András Göllner: Comparing Canada’s Harper to Orbán relativizes predatory rule in Hungary

Popular talk radio host György Bolgár of Hungary’s Klubrádió interviewed Professor András Göllner, founder of the Canadian Hungarian Democratic Charter (CHDC) on Wednesday. (Part 1 is available here, and Part 2 here.) The Montreal-based academic and civil liberties activist was asked to speak to an article appearing in the New York Times, in which Canadian Prime Minister Stephen Harper is presented as a leader who for nine years “consistently limited the capacity of the public to understand what its government is doing, cloaking himself and his Conservative Party in an entitled secrecy, and the country in ignorance.”

This stinging criticism from a reputable international paper appeared, at least on the surface, to surprise Mr. Bolgár, and perhaps others in Hungary who have perceived Canada as a safe, model haven of enlightened liberal democracy. Could it be that authoritarian Hungarian Prime Minister Viktor Orbán is not alone in the western world when it comes to the wholesale dismantling of checks and balances, pluralism and liberal democratic governance?

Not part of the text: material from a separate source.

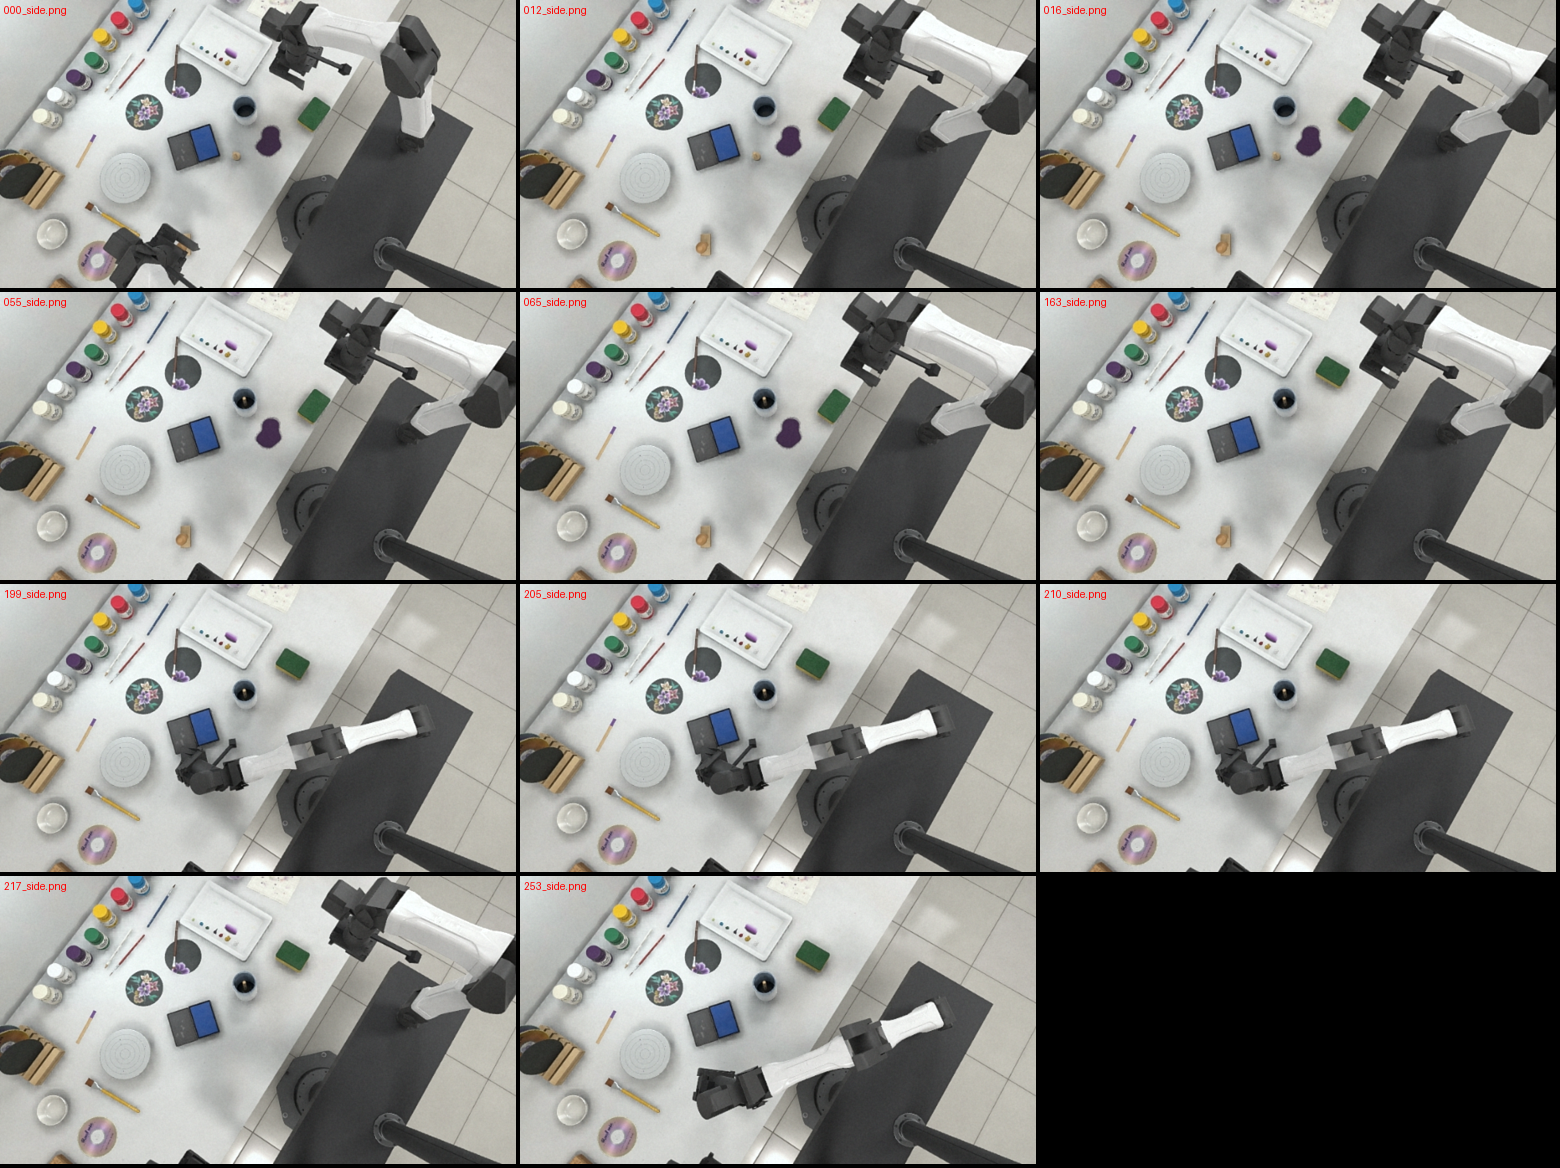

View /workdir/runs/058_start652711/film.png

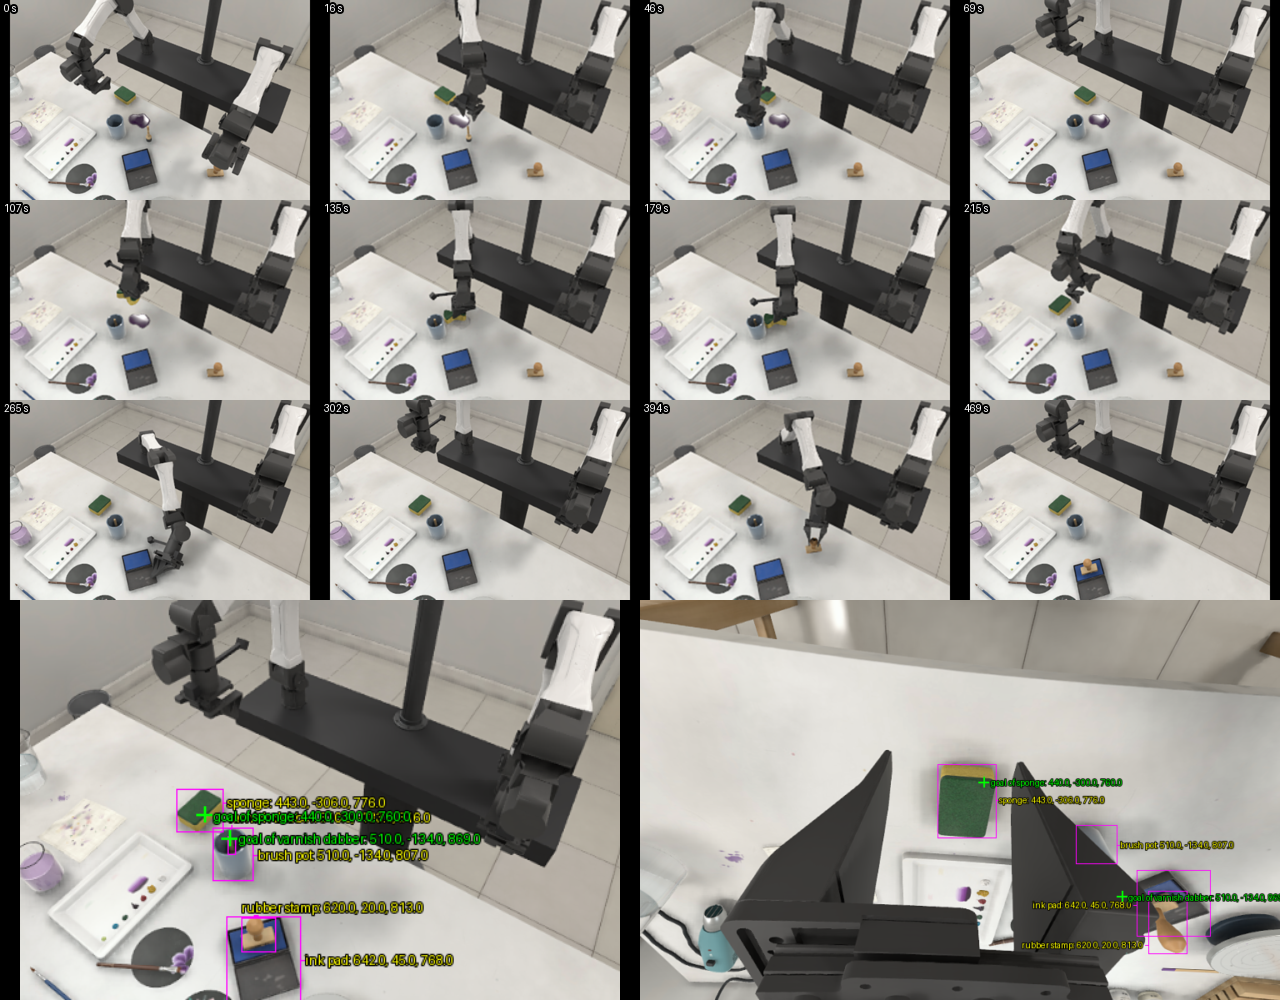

One of the most important points in Dr. Göllner’s 15-minute interview on Klubrádió is that he throws a bucket of cold water on such parallels between Mr. Harper and Mr. Orbán, which are frequently made, and which unwittingly relativize the predatory and authoritarian nature of Fidesz rule in Hungary.

Dr. András Göllner

Dr. András Göllner

Dr. Göllner notes that a New York Times article about Canada’s prime minister is not such a “hot” news item here as a similar piece about Mr. Orbán would be in Hungary. It will have virtually no impact on the electoral outcome or on public discourse, he suggests.

In the Klubrádió interview, Dr. Göllner argued that unlike Hungary, the Canadian parliamentary system works: checks and balances, pluralism, constitutionalism and justice have not been eradicated, there is scrutinization inside and outside of Parliament, the ruling party is “not the only show in town.”

Critically, the Conservative Party of Canada is not a hegemonic power – while in Hungary virtually all the regional governments are Fidesz run (with only sprinkles of Socialist and Jobbik administrations, as well as independent, or nominally independent mayors in the smallest communities), in Canada the Tories don’t run everything. Alberta elected the New Democratic Party (NDP), Ontario and Quebec are Liberal, municipal governments are even further removed from one-party control and the kind of collusion that exists for example between the municipal governments of Budapest, Debrecen and Fidesz.

Despite the differences, it is worth pointing out, and Dr. Göllner does just this, that Mr. Orbán and Mr. Harper share the same campaign strategist – Arthur J. Finkelstein – which is naturally reflected in their approach to the press, to information and campaigning. But the ability of “getting away with murder” in Canada is much more restricted here than in Hungary. The leaders’ impulses may be the same – but their capacity is vastly different. Canada is a just society. Hungary is not. While Mr. Harper’s grip on power is brittle, the Fidesz-Jobbik’s grip is very firm.

The Montreal-based Hungarian Canadian academic talked about the fallacy of “betting all of Hungary’s taxpayers’ money on one Canadian horse – a horse, that is likely to lose the race.”

The Orbán government, of course, is doing whatever it can to “buy” votes within the Hungarian Canadian diaspora, and is pumping larger amounts of money into the Hungarian Canadian community than ever before. The Hungarian Canadian Cultural Centre in Toronto (Torontói Magyar Ház) received nearly $600,000 from the Orbán regime this summer, in order to complete the construction of a new building. The planned Victims of Communism monument in Ottawa received some $115,000 in funding from Budapest this month.

“While Mr. Orbán may be able to get a significant proportion of the Hungarian diaspora to vote for him, he cannot manipulate them to the same degree as far as Canadian federal or provincial voting behaviour is concerned. The ethnic Hungarian vote is widely dispersed in Canada’s ridings, the impact in individual constituencies is virtually zero”–argues Dr. Göllner.

The CHDC founder also pointed out that while the Harper government’s support for Fidesz may be strong now, it could easily crumble, since the relationship is asymmetrical. Mr. Harper is far more important to Mr. Orbán, than Mr. Orbán is to Mr. Harper. At the moment, the Canadian opposition parties have nothing to do with Fidesz.

“In time, the Tories may follow suit, and bail out from the love in, despite the heavy investment by Mr. Orbán”–suggested Professor Göllner.

“Indeed the Fidesz’s one-sided approach, coupled to the growing evidence of Hungary’s rule of law violations, and Orbán’s pro-Putin stance could create serious problems for Hungarian Ambassador Bálint Ódor in the corridors of power in Ottawa. More evidence about the duplicitous nature of Fidesz’ approach to multiculturalism, immigration, ant-Semitism could turn into a serious liability,” Dr. Göllner added.